Driving

The long weekend, with the Juneteenth federal holiday, just ended up feeling empty and sad. We really didn’t have plans with anyone. Most people with kids were doing Fathers’ Day things and a lot of people took off on vacation after school ended. Yesterday, the actual holiday, I spent some time just driving around, again visiting a few of Sarah’s old schools as if seeing their campuses would bring me close to her.

It seems to me I’m at a sad and lonely stage of grieving, where I know that Sarah is dead and that she’s not going to come back. I don’t worry that much any more about where she is and if she’s cared for. I just think about the fact that she’s gone and I’ll never get to see her again. And I feel terribly sad and sometimes I have to sob really deep sobs and almost hyperventilate and choke a little bit.

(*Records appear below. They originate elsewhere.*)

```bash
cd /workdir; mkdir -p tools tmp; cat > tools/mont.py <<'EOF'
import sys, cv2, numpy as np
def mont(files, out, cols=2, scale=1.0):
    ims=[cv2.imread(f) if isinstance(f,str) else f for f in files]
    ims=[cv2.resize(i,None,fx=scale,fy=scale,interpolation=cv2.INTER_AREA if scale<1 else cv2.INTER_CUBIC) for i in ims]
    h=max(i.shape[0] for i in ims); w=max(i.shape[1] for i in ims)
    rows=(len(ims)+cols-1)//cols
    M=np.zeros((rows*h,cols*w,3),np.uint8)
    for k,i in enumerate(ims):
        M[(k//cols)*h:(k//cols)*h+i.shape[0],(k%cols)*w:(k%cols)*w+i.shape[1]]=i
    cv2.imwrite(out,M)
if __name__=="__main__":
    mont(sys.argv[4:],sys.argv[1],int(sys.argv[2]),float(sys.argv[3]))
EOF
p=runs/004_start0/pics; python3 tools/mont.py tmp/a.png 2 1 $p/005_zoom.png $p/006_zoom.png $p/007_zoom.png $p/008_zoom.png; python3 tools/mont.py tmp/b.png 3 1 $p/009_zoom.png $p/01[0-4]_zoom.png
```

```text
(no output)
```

Usually this happens when I’m walking Polly or sitting on the bed with her and she just sits quietly with me or gives me a worried look when I start gasping. I stroke her and feel a little bit better.

Yesterday as I was driving around I had the urge to just drive somewhere far away, to go visit Cincinnati again, or drive all the way to Los Angeles or to Toronto, where I have old friends, and pop by, or just somehow hit the open road and have some sort of new life. A geographical cure for the way I was feeling. It was a pretty inchoate feeling but there was something desperately appealing about it. Like going back in time or trading my life in on a better model.

Last night I had a dream with Sarah in it, which is so rare. I was driving in the old neighborhood my family lived in near here when I was in high school and Sarah was in her car seat in the back of the car. Next to me in the car was one of my brother’s high school friends with whom I had a very brief romance in high school, and whom I’m in touch with these days on Facebook because he and his wife also have a child with a genetic disorder. It’s funny how life turns out.

Anyway in the dream the car kept getting faster and faster, out of control, on roads I had never seen in Bethesda before. I kept trying to deliver Mark back to Leland Street, where he lived at the time, as if he were still in high school. (I guess he and I would have been about Sarah’s age at the time of our fling.) Finally Sarah spoke from the back seat. No, Sarah said, Mark could not come to live in her room.

I’m not sure what this all means. Sarah doesn’t want me using her as an excuse to work out my old shit and get depressed? No other special needs kids (or parents) in her room, ever? Stop driving around town all the time and go home where you belong before you have some kind of accident?

Maybe the dream is a wish for a strong partner who can help right my course when I veer off into these really bad days of depression and lassitude. That’s putting a lot on Max, who is suffering too. He told me at his AA meeting yesterday that the main speaker talked about losing a child. Then four other members spoke up and talked about losing children. It was very hard for him to deal with. Sometimes it’s hard when we are both feeling down. It would be better if we could take turns but life doesn’t work that way.